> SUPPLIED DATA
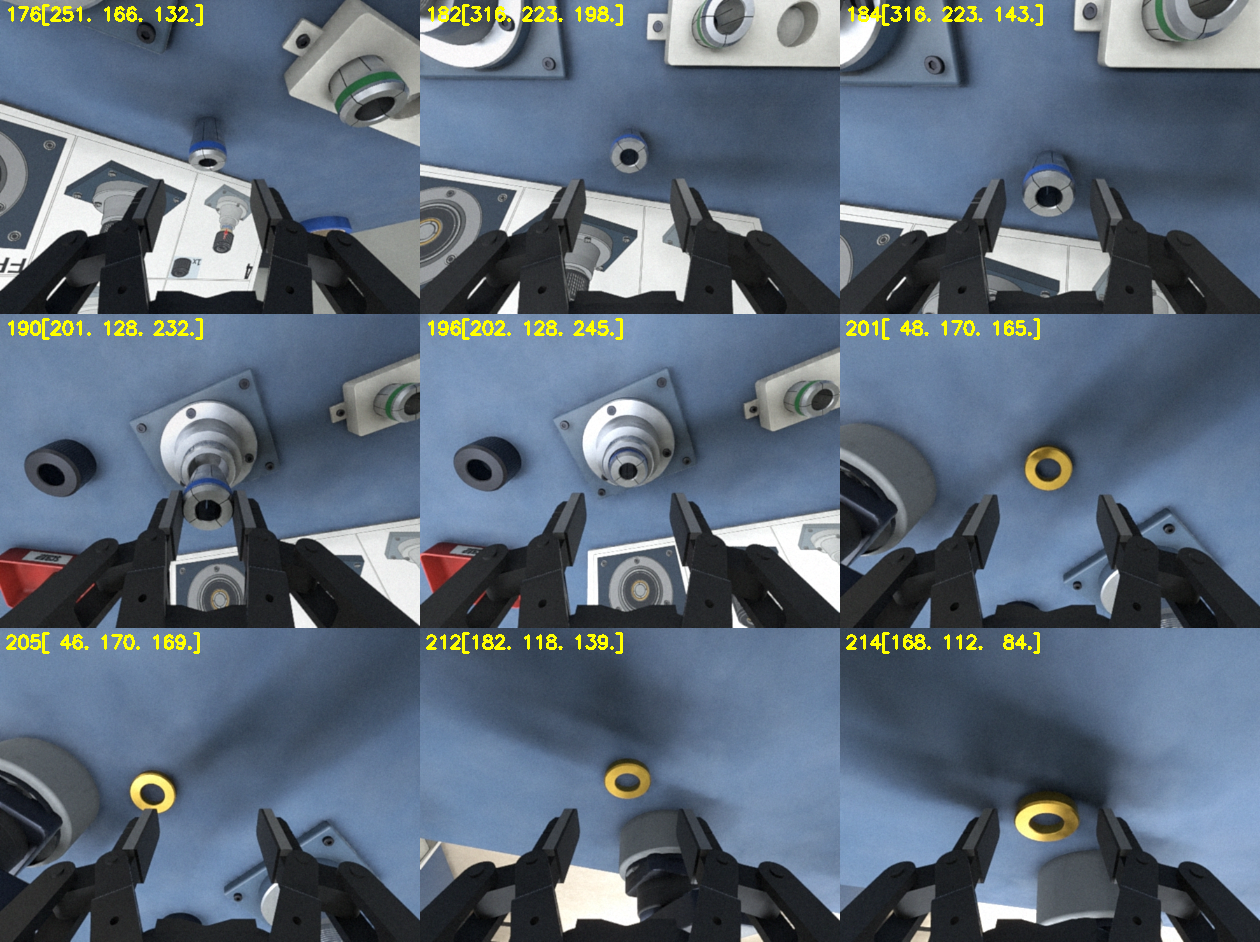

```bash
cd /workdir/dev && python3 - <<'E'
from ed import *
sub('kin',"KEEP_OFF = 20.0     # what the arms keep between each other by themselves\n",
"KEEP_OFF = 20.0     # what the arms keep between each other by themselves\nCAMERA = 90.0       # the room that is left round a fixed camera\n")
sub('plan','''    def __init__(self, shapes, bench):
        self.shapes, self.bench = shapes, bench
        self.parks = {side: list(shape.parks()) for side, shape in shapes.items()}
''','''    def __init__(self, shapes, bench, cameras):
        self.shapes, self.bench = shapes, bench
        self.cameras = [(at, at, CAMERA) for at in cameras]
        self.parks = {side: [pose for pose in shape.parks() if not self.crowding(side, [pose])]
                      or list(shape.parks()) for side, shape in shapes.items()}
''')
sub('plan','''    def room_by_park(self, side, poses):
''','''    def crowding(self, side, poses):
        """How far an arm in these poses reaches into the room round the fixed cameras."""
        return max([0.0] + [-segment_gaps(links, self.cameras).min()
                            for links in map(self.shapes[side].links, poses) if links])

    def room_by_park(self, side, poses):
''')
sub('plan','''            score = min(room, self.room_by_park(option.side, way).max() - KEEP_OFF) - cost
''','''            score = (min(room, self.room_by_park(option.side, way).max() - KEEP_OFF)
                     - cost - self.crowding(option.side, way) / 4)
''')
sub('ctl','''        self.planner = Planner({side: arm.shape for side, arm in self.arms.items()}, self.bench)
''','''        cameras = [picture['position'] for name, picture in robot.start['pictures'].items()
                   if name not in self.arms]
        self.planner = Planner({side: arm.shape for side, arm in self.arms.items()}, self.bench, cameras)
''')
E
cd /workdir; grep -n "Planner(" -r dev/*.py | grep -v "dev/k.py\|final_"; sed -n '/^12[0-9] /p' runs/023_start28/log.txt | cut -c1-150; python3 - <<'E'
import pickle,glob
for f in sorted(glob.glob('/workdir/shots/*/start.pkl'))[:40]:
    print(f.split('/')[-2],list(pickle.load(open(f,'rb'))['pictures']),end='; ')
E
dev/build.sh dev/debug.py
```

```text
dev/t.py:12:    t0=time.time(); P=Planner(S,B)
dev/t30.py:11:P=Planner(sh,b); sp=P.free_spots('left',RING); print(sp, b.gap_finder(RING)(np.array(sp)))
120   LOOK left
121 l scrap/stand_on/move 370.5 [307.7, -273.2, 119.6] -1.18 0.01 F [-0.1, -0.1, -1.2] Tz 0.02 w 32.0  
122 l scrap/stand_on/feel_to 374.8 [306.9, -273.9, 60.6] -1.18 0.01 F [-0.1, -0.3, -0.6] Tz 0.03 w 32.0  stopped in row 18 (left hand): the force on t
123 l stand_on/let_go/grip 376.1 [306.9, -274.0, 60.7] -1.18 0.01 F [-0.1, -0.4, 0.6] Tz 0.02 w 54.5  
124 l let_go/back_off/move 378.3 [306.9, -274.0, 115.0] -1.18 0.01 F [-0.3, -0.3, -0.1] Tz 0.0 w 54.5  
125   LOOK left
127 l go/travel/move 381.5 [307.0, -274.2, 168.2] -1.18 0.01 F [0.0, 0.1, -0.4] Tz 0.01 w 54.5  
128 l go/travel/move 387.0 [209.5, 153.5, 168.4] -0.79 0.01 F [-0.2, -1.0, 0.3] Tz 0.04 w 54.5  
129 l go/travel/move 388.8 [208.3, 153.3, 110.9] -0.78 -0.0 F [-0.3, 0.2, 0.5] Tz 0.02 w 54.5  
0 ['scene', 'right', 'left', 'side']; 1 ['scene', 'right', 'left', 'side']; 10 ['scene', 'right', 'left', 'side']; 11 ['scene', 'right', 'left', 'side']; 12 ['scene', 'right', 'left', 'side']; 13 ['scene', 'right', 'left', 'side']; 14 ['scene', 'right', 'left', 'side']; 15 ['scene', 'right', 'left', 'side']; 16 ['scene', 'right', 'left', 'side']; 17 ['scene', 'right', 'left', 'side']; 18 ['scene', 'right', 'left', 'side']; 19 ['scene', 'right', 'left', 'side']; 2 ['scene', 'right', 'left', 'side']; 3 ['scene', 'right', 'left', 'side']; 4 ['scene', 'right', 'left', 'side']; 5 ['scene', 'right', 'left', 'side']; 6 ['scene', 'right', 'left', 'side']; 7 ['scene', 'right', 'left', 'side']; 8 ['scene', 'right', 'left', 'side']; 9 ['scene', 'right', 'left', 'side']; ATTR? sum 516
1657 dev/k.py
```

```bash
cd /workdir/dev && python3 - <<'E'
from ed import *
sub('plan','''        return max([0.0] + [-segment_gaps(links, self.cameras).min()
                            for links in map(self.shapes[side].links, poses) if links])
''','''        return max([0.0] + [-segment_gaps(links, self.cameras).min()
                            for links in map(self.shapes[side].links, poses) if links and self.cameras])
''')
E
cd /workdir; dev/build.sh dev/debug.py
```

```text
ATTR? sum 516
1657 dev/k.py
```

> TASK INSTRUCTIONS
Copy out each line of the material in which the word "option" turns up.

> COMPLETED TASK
sub('plan','''            score = min(room, self.room_by_park(option.side, way).max() - KEEP_OFF) - cost
''','''            score = (min(room, self.room_by_park(option.side, way).max() - KEEP_OFF)
                     - cost - self.crowding(option.side, way) / 4)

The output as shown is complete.